Он не знал, зачем сюда поехал. Просто ему хотелось побыть одному наедине с природой, как было когда-то. Он понимал хорошо природу, она – его. Хотелось как можно больше поработать маслом, проверить еще раз свои возможности. А может быть и потому, что был здесь восемь лет назад и знал эти места, где и познакомился с Любой и писал этюды – привез их отсюда штук двадцать. Половину из них он, разумеется, разбазарил – раздал всем. Но часть все-таки осталась.

У розовой дачи он на ходу выспрашивал у одной отдыхающей женщины, которую встретил, как здесь с местами, где канцелярии и т.п. И когда только показался с этюдником там, в помещении, все чуть не упали в обморок, думали, что еще один запоздалый отдыхающий явился. Мест совсем не было. Тут день шел дождь, так отдыхающие мужчины написали директору жалобу, что под койки занята и комната отдыха: не поиграть им в шашки. Он спросил: «Можно ли тут снять койку где?» Ему сказали как идти лесной тропинкой, и он шел минут 15-20, очень быстро, с тяжелым этюдником, пока не вышел на солнечную опушку, где тянулась проселочная дорога, а вправо от нее (слева был густой лес) стояло два-три домика, выглядывавших из-за деревьев, и какие-то пристройки. День был жаркий, припекало.

Здесь все было уже занято, дальше через ручей тоже, сказал мужчина с собакой и девушками, видимо, отдыхающими. В садике в полосатой пижаме возился другой, обернулся, равнодушно: Нет! Нет! Все занято! И снова занялся своим делом.

Кашин пустился в обратный путь: решил идти вдоль шоссейки и просто выспрашивать в каждом доме, а потом ему хотелось побыстрее увидеть снова те красноватые волны травы и желтых посевов. Но приходил в уныние от того, что сколько прошел, все безрезультатно: отдыхающих было много. В одном доме он увидел маслом этюды. И заинтересовался ими.
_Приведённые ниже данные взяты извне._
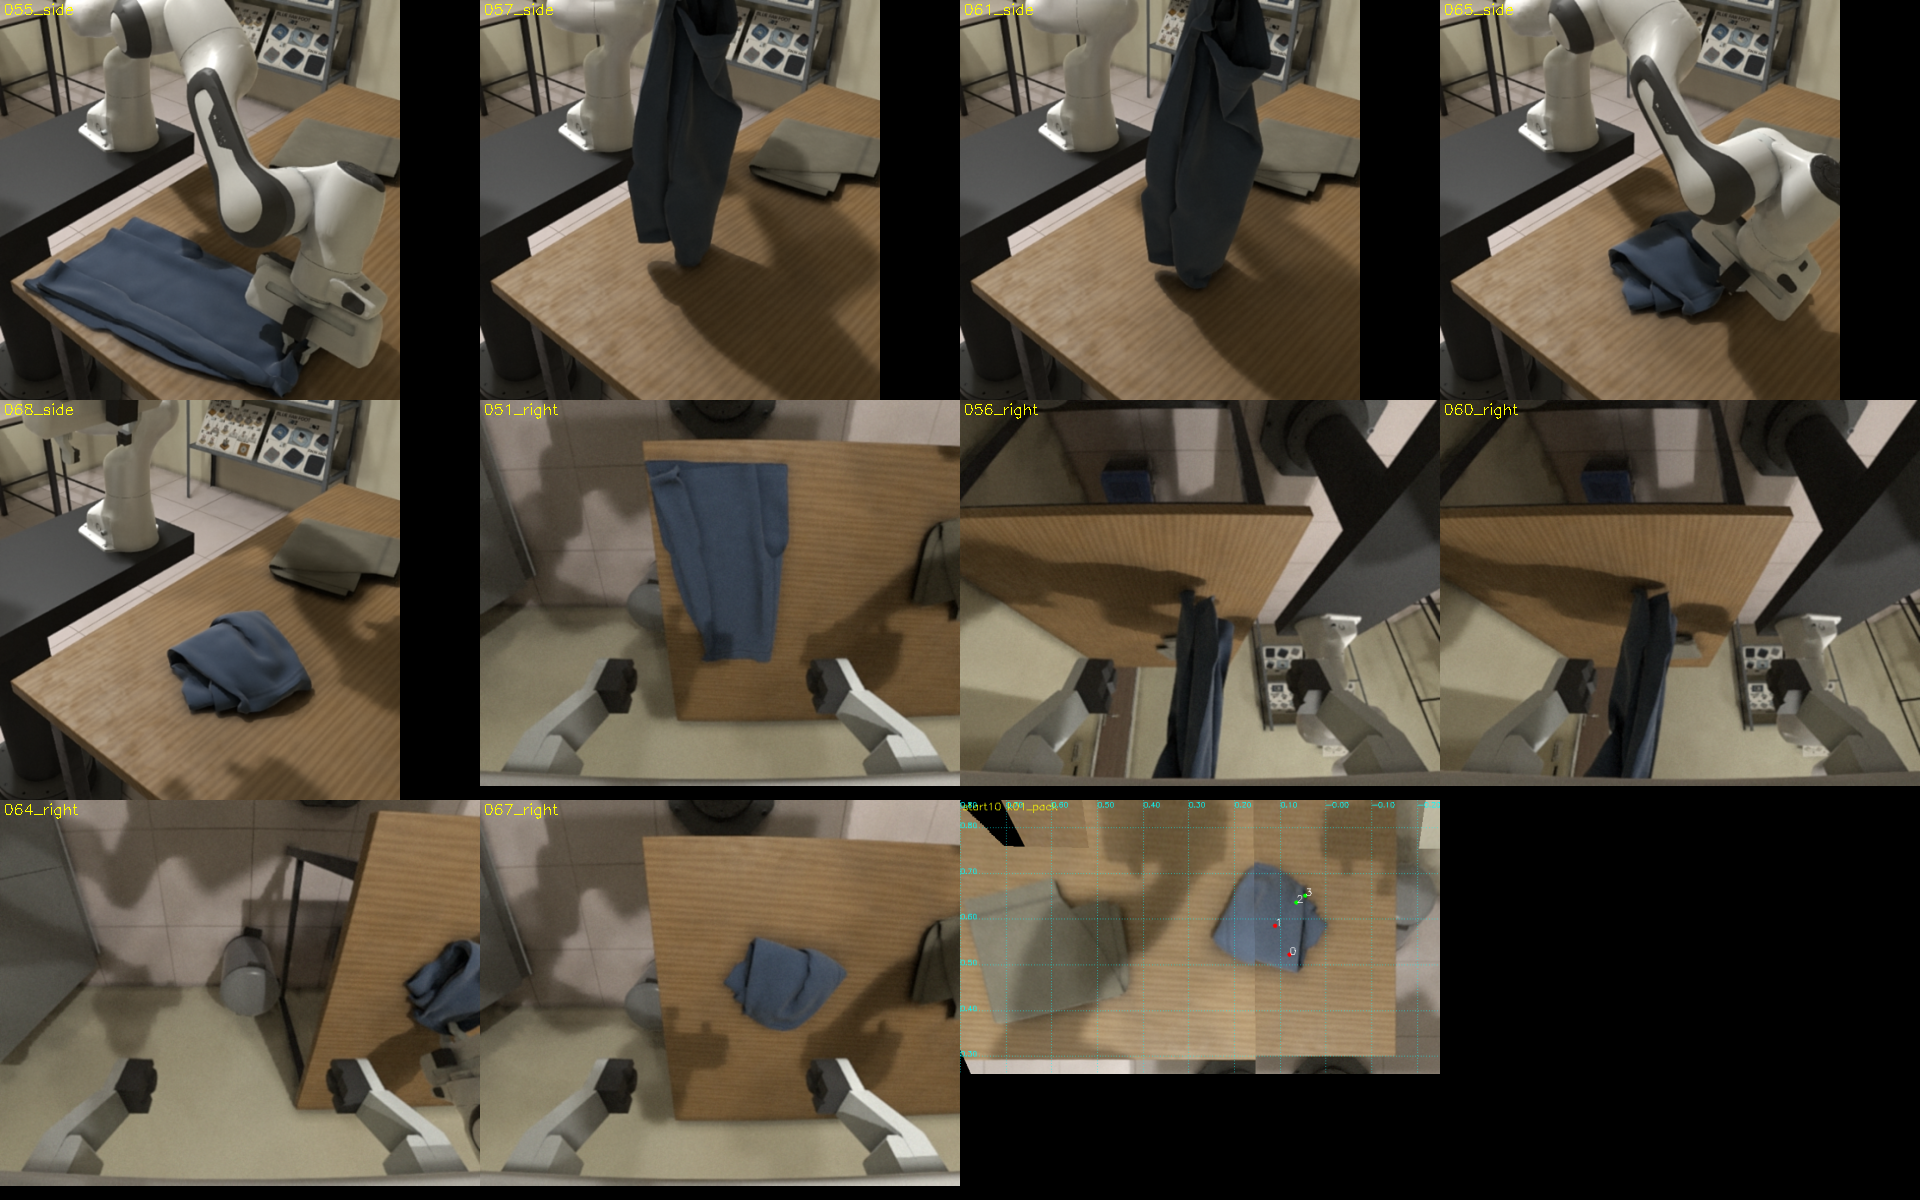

– Это мой сын делал – с гордостью сказала старушка. Тут же был и любезный старик, который сам не мог решить вопроса, пускать ли его и позвал старуху.

– Неплохо, – похвалил Антон.

– Это у окна он делал.

– Вижу: похоже.

– Да это было давно. Он теперь партийный работник, секретарь райкома.

– И что же, он не рисует теперь?

– Нет, некогда.

– Жаль. Надо было бы выбрать время. Всем некогда. Тем более, что видно, умел писать.

Наконец он не вытерпел более. Пошел наверх по дороге, мимо свежих копешек на кольях и каких-то яблонь – к дому под елями. У трактора возились двое, потом трактор прошел мимо. Навстречу ему выбежала собака, и маленький мальчик объяснил, что надо маму подождать, вроде кто-то уезжает сегодня от них. Антон отошел немного, перекусил. Часть колбасы отдал собачке. Она благодарно присела подле него и глядела ему в глаза. Потом раскрыл этюдник и стал писать. Снизу бабы шли, громко разговаривая, разбивая копны. Через полчаса – минут сорок подошли сюда, увидели его, бросив работу, приблизились посмотреть, что он делает и спросили разрешения: «Можно?» Деликатно. Он пошутил перво-наперво: «Что же вы разбили, я не успел зарисовать ваши копны!» – «Да, смотрите, и наши колья смешные здесь».

– Ой, а это Захаровых домик над озером!

– Грачева, иди сюда, и тебя зарисовали. Ой, какая ты уродливая. – Пошутила одна.

– Ой, какое небо красивое!

– Антону с ними было легко, просто и разговаривать, как с людьми, понимавшими его с полуслова. Он угостил их яблоками.

– Места-то у нас красивые, – сказали они гордо.

– Да, я знаю. Я был здесь восемь лет назад, картошку помогали убирать, и приметил их. Да вот прошел сколько – пока не устроился. Мне бы на недельку – две… Вы не знаете, никто не сдает… Мне пописать этюды – ничего больше не надо.

– Да вот Грачева, слышишь, пусти человека.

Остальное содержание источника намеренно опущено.